Too big to fail, Kommentar zu Uniper von Lutz Knappmann
Frankfurt (ots) - Wie dramatisch die Entwicklungen im europäischen Energiemarkt
derzeit auseinanderdriften, belegen allein die Schlagzeilen vom Mittwochmittag:
Da kündigt EU-Kommissionspräsidentin Ursula von der Leyen ein Gesetz an, um
übermäßige Gewinne von Energieunternehmen, die seit Monaten von den massiven
Preissteigerungen profitieren, abzuschöpfen und umzuverteilen. Nahezu zeitgleich
bestätigt Deutschlands größter Gasimporteur Uniper, dass er mit der
Bundesregierung über seine mögliche Verstaatlichung verhandelt.
In beiden Fällen muss also der Staat eingreifen: einerseits, um zu verhindern,
dass Energiekonzerne auf Kosten ihrer Kunden schwindelerregende Gewinnsprünge
verbuchen. Andererseits, um zu verhindern, dass der größte deutsche Gashändler
kollabiert - und damit die Energieversorgung von Millionen Privat- und
Unternehmenskunden gefährdet.
Die Ursachen sind in beiden Fällen gleich: die Abgängigkeit von Russland als
Gaslieferant, die Europa anfällig und erpressbar gemacht hat. Und eine
Marktstruktur im Energiegeschäft, in der sich einzelne Player zu
systemrelevanten Infrastrukturbetreibern entwickeln konnten. Uniper, einst als
fossile Bad Bank vom zum Grünstromproduzenten konvertierten Mutterkonzern Eon
abgespalten, ist schlicht "too big to fail".
Zwar betont das Bundeswirtschaftsministerium, dass in den laufenden Gesprächen
mit Uniper und ihrem finnischen Mehrheitseigner Fortum eine Verstaatlichung noch
keineswegs entschieden sei. Doch ein Blick auf die Geschäftszahlen des
Energiekonzerns genügt, um zu erkennen: Ernsthafte Alternativen gibt es
angesichts der sich immer weiter verschärfenden Marktsituation nicht mehr.
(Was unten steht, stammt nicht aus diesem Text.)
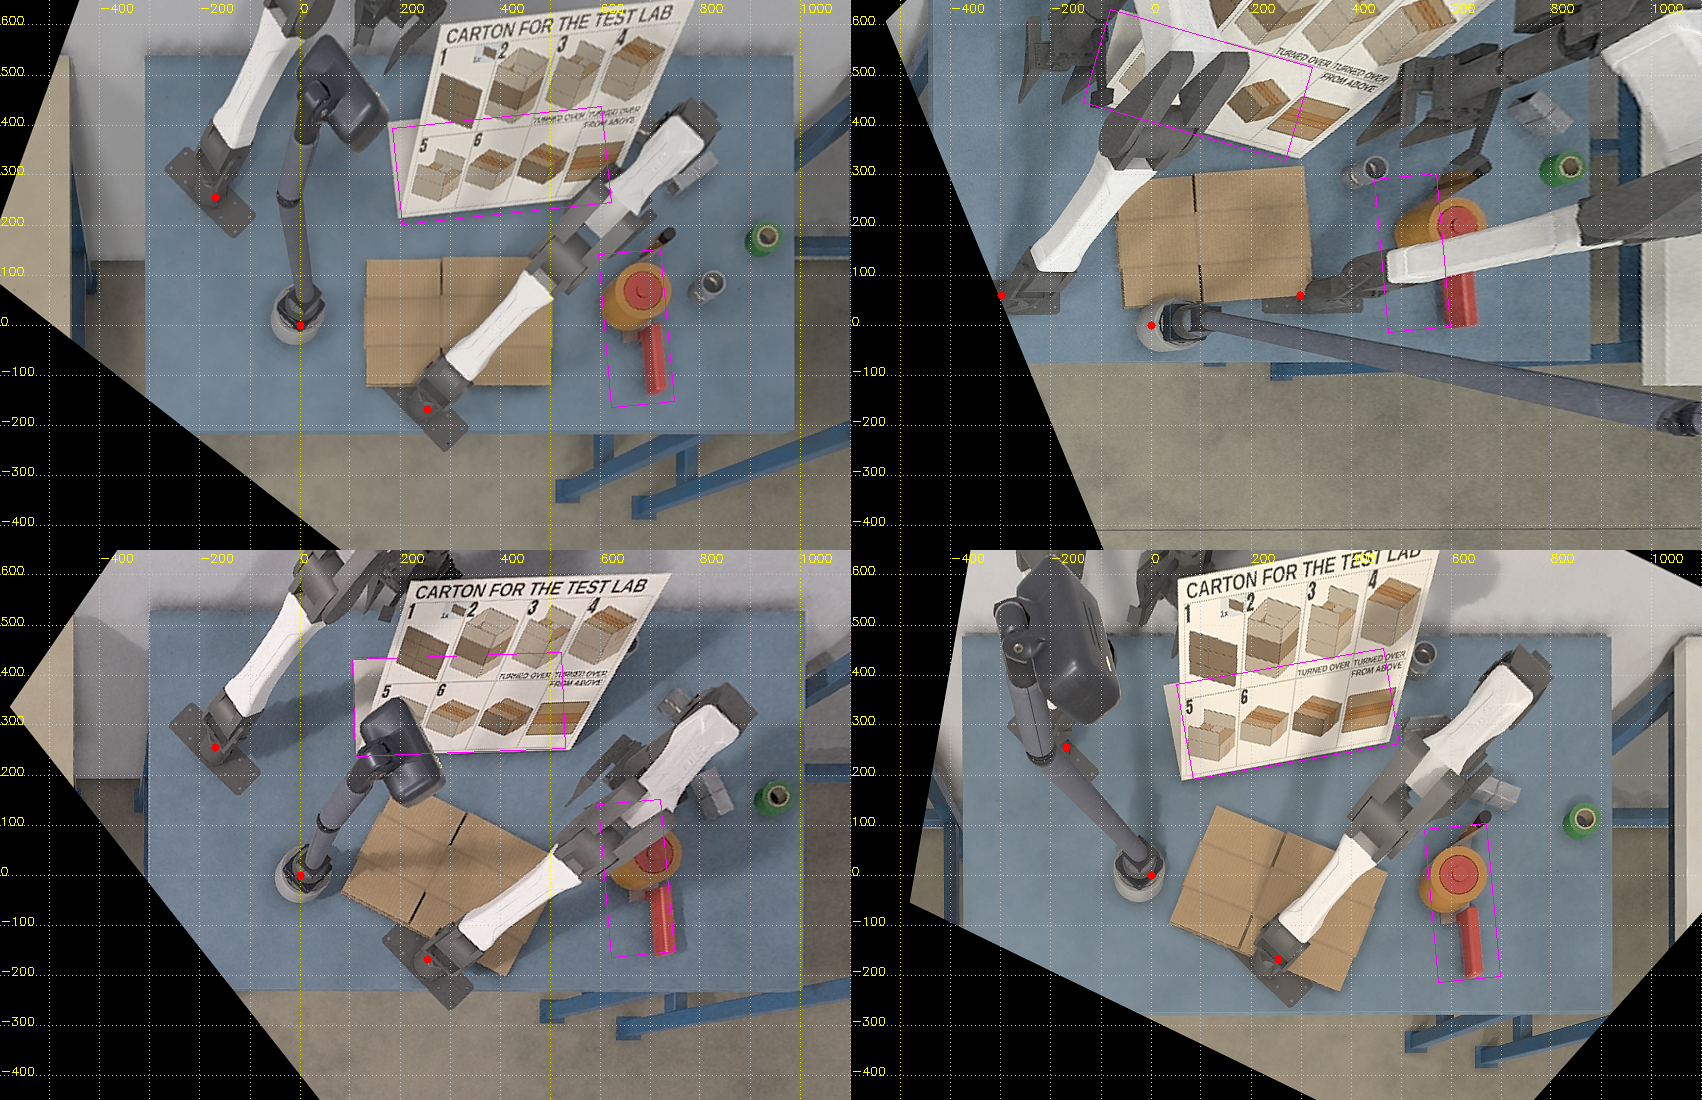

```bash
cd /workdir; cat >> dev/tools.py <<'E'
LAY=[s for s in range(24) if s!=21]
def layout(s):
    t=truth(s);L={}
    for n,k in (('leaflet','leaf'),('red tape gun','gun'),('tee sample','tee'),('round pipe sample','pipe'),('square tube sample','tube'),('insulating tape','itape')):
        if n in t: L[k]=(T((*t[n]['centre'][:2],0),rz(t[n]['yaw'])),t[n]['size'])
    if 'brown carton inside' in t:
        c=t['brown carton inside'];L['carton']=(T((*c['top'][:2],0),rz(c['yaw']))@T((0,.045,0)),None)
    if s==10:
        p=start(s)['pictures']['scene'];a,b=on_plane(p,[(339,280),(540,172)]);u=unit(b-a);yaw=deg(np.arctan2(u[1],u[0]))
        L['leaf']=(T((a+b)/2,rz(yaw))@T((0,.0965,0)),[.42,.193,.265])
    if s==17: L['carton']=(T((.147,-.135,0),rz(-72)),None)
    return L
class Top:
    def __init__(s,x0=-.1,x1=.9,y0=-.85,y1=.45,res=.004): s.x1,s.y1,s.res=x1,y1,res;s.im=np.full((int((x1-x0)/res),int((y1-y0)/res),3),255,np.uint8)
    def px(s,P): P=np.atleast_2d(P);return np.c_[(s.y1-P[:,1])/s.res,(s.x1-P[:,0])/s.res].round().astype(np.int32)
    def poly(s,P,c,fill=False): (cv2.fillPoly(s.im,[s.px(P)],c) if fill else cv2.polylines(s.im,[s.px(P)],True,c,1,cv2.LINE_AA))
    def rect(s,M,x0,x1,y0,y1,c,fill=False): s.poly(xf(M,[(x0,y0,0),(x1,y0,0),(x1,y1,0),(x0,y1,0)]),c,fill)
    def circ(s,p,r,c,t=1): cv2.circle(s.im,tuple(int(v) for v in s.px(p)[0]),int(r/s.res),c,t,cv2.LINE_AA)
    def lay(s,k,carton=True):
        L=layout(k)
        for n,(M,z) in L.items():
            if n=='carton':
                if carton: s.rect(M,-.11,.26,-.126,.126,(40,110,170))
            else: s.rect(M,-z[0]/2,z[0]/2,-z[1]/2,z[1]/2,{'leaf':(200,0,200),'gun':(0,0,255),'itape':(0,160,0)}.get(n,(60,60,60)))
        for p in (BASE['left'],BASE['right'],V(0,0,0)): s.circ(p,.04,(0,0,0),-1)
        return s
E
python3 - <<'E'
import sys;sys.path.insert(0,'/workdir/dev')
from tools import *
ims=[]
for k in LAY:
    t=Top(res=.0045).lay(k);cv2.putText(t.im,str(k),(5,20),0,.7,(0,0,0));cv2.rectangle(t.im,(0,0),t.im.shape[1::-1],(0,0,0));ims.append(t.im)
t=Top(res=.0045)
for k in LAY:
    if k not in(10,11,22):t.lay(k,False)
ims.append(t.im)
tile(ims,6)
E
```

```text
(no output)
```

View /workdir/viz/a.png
Schon jetzt ist absehbar, dass sich die Verluste bei Uniper bis zum Jahresende
auf 18 Mrd. Euro auftürmen könnten. Im August hatte der Konzern bereits seine
Kreditlinien bei der KfW aufgebraucht und musste zusätzliches Geld abrufen. Ohne
weitere staatliche Hilfe ist Uniper nicht überlebensfähig.
Überraschend kommt das alles nicht. Bei Uniper haben die Beteiligten die Folgen
der selbstgeschaffenen Abhängigkeiten unterschätzt.
Massive Kritik etwa hagelte es für die Entscheidung, einen derart relevanten
Betreiber kritischer Infrastruktur überhaupt an den finnischen Konzern Fortum zu
verkaufen. Dass der mittlerweile keinen Hehl mehr daraus macht, seine deutsche
Problemtochter gerne loszuwerden, verschärft die Debatte über die Finanzhilfen
aus Steuermitteln. Als "nicht hilfreich" brandmarken Branchenkenner zudem die
Tatsache, dass Uniper von ihrem einstigen Mutterhaus Eon zum Start in die
Eigenständigkeit einen gewaltigen Schuldenberg mitgegeben bekam. Auch wenn eine
derartige Kulmination wirtschaftlicher und politischer Krisen, wie sie
mittlerweile herrscht, selbst für Pessimisten nicht absehbar war - teuer wird es
für die Steuerzahler nun in jedem Fall. Auch wenn noch offen ist, ob die
Milliarden für eine Verstaatlichung von Uniper etwa aus dem
Wirtschaftsstabilisierungsfonds kommen könnten.
Da ist es zumindest psychologisch hilfreich, dass ausgerechnet am selben Tag der
Ausstieg des Bundes bei der Lufthansa signalisiert: Manchmal geht ein
staatliches Rettungsmanöver auch mit einem üppigen Gewinn aus.